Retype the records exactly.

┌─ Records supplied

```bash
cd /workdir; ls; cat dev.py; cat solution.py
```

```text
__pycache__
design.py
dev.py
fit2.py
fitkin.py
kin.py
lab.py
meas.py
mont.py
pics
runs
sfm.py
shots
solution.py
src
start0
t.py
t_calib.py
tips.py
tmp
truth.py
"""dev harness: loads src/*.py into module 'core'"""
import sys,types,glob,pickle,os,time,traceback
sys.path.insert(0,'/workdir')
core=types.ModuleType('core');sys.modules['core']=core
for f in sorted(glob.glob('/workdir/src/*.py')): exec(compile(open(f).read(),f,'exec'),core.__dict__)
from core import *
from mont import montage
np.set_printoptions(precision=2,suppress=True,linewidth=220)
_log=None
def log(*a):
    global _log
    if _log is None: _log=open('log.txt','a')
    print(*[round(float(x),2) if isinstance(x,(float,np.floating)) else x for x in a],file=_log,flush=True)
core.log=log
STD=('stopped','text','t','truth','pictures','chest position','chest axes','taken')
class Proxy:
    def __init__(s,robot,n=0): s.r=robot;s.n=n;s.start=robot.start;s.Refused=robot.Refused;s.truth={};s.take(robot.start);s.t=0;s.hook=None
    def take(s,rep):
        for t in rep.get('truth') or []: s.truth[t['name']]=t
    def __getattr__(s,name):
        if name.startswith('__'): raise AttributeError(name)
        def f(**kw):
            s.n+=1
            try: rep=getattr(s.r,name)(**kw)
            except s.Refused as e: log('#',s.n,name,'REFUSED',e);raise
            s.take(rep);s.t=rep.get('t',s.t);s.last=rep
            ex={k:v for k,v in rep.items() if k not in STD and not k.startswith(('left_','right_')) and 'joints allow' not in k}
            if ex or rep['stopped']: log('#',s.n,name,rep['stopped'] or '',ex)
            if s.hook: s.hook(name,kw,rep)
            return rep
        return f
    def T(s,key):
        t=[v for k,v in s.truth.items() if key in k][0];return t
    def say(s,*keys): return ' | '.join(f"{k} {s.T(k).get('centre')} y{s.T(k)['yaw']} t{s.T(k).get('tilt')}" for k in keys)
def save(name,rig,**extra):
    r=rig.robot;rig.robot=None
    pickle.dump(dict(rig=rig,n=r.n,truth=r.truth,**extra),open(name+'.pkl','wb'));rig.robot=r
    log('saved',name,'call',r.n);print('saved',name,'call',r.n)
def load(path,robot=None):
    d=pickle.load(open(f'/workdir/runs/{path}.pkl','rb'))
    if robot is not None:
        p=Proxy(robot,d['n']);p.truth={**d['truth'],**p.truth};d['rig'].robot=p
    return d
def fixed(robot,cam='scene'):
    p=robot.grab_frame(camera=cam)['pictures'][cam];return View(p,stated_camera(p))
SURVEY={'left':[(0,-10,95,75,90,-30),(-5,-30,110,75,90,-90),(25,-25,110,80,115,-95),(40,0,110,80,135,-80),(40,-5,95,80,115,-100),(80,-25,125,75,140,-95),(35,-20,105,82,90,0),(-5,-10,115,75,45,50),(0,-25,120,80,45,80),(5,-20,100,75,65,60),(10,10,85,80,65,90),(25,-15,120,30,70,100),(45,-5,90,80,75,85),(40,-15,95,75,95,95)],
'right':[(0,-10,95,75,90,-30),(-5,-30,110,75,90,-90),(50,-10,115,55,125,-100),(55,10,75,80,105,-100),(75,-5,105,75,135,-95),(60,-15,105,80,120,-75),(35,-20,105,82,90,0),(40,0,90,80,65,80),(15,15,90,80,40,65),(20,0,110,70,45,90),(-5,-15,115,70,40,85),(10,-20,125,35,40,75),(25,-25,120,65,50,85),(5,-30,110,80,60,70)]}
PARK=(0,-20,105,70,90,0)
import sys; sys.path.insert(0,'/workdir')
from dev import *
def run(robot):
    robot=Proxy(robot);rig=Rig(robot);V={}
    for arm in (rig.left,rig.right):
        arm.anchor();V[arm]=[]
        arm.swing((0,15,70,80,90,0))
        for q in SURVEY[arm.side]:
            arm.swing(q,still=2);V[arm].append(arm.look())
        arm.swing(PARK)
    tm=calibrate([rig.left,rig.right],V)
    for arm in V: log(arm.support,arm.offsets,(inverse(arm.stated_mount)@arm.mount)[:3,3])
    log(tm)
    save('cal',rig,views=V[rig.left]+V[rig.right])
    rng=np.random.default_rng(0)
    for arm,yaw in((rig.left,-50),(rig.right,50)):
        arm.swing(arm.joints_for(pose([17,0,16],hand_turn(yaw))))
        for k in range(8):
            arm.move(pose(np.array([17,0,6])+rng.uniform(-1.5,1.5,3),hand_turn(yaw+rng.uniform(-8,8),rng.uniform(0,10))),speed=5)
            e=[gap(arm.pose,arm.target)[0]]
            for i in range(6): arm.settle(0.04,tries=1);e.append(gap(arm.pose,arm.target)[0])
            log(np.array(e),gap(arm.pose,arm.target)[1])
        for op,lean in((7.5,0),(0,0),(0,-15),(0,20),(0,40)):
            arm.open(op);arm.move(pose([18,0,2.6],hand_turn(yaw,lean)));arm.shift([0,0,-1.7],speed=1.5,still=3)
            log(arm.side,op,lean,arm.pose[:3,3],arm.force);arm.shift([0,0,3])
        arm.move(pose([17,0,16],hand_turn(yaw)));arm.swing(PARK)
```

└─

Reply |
```bash
cd /workdir; ls; cat dev.py; cat solution.py
```

```text
__pycache__
design.py
dev.py
fit2.py
fitkin.py
kin.py
lab.py
meas.py
mont.py
pics
runs
sfm.py
shots
solution.py
src
start0
t.py
t_calib.py
tips.py
tmp
truth.py
"""dev harness: loads src/*.py into module 'core'"""
import sys,types,glob,pickle,os,time,traceback
sys.path.insert(0,'/workdir')
core=types.ModuleType('core');sys.modules['core']=core
for f in sorted(glob.glob('/workdir/src/*.py')): exec(compile(open(f).read(),f,'exec'),core.__dict__)
from core import *
from mont import montage
np.set_printoptions(precision=2,suppress=True,linewidth=220)
_log=None
def log(*a):
    global _log
    if _log is None: _log=open('log.txt','a')
    print(*[round(float(x),2) if isinstance(x,(float,np.floating)) else x for x in a],file=_log,flush=True)
core.log=log
STD=('stopped','text','t','truth','pictures','chest position','chest axes','taken')
class Proxy:
    def __init__(s,robot,n=0): s.r=robot;s.n=n;s.start=robot.start;s.Refused=robot.Refused;s.truth={};s.take(robot.start);s.t=0;s.hook=None
    def take(s,rep):
        for t in rep.get('truth') or []: s.truth[t['name']]=t
    def __getattr__(s,name):
        if name.startswith('__'): raise AttributeError(name)
        def f(**kw):
            s.n+=1
            try: rep=getattr(s.r,name)(**kw)
            except s.Refused as e: log('#',s.n,name,'REFUSED',e);raise
            s.take(rep);s.t=rep.get('t',s.t);s.last=rep
            ex={k:v for k,v in rep.items() if k not in STD and not k.startswith(('left_','right_')) and 'joints allow' not in k}
            if ex or rep['stopped']: log('#',s.n,name,rep['stopped'] or '',ex)
            if s.hook: s.hook(name,kw,rep)
            return rep
        return f
    def T(s,key):
        t=[v for k,v in s.truth.items() if key in k][0];return t
    def say(s,*keys): return ' | '.join(f"{k} {s.T(k).get('centre')} y{s.T(k)['yaw']} t{s.T(k).get('tilt')}" for k in keys)
def save(name,rig,**extra):
    r=rig.robot;rig.robot=None
    pickle.dump(dict(rig=rig,n=r.n,truth=r.truth,**extra),open(name+'.pkl','wb'));rig.robot=r
    log('saved',name,'call',r.n);print('saved',name,'call',r.n)
def load(path,robot=None):
    d=pickle.load(open(f'/workdir/runs/{path}.pkl','rb'))
    if robot is not None:
        p=Proxy(robot,d['n']);p.truth={**d['truth'],**p.truth};d['rig'].robot=p
    return d
def fixed(robot,cam='scene'):
    p=robot.grab_frame(camera=cam)['pictures'][cam];return View(p,stated_camera(p))
SURVEY={'left':[(0,-10,95,75,90,-30),(-5,-30,110,75,90,-90),(25,-25,110,80,115,-95),(40,0,110,80,135,-80),(40,-5,95,80,115,-100),(80,-25,125,75,140,-95),(35,-20,105,82,90,0),(-5,-10,115,75,45,50),(0,-25,120,80,45,80),(5,-20,100,75,65,60),(10,10,85,80,65,90),(25,-15,120,30,70,100),(45,-5,90,80,75,85),(40,-15,95,75,95,95)],
'right':[(0,-10,95,75,90,-30),(-5,-30,110,75,90,-90),(50,-10,115,55,125,-100),(55,10,75,80,105,-100),(75,-5,105,75,135,-95),(60,-15,105,80,120,-75),(35,-20,105,82,90,0),(40,0,90,80,65,80),(15,15,90,80,40,65),(20,0,110,70,45,90),(-5,-15,115,70,40,85),(10,-20,125,35,40,75),(25,-25,120,65,50,85),(5,-30,110,80,60,70)]}
PARK=(0,-20,105,70,90,0)
import sys; sys.path.insert(0,'/workdir')
from dev import *
def run(robot):
    robot=Proxy(robot);rig=Rig(robot);V={}
    for arm in (rig.left,rig.right):
        arm.anchor();V[arm]=[]
        arm.swing((0,15,70,80,90,0))
        for q in SURVEY[arm.side]:
            arm.swing(q,still=2);V[arm].append(arm.look())
        arm.swing(PARK)
    tm=calibrate([rig.left,rig.right],V)
    for arm in V: log(arm.support,arm.offsets,(inverse(arm.stated_mount)@arm.mount)[:3,3])
    log(tm)
    save('cal',rig,views=V[rig.left]+V[rig.right])
    rng=np.random.default_rng(0)
    for arm,yaw in((rig.left,-50),(rig.right,50)):
        arm.swing(arm.joints_for(pose([17,0,16],hand_turn(yaw))))
        for k in range(8):
            arm.move(pose(np.array([17,0,6])+rng.uniform(-1.5,1.5,3),hand_turn(yaw+rng.uniform(-8,8),rng.uniform(0,10))),speed=5)
            e=[gap(arm.pose,arm.target)[0]]
            for i in range(6): arm.settle(0.04,tries=1);e.append(gap(arm.pose,arm.target)[0])
            log(np.array(e),gap(arm.pose,arm.target)[1])
        for op,lean in((7.5,0),(0,0),(0,-15),(0,20),(0,40)):
            arm.open(op);arm.move(pose([18,0,2.6],hand_turn(yaw,lean)));arm.shift([0,0,-1.7],speed=1.5,still=3)
            log(arm.side,op,lean,arm.pose[:3,3],arm.force);arm.shift([0,0,3])
        arm.move(pose([17,0,16],hand_turn(yaw)));arm.swing(PARK)
```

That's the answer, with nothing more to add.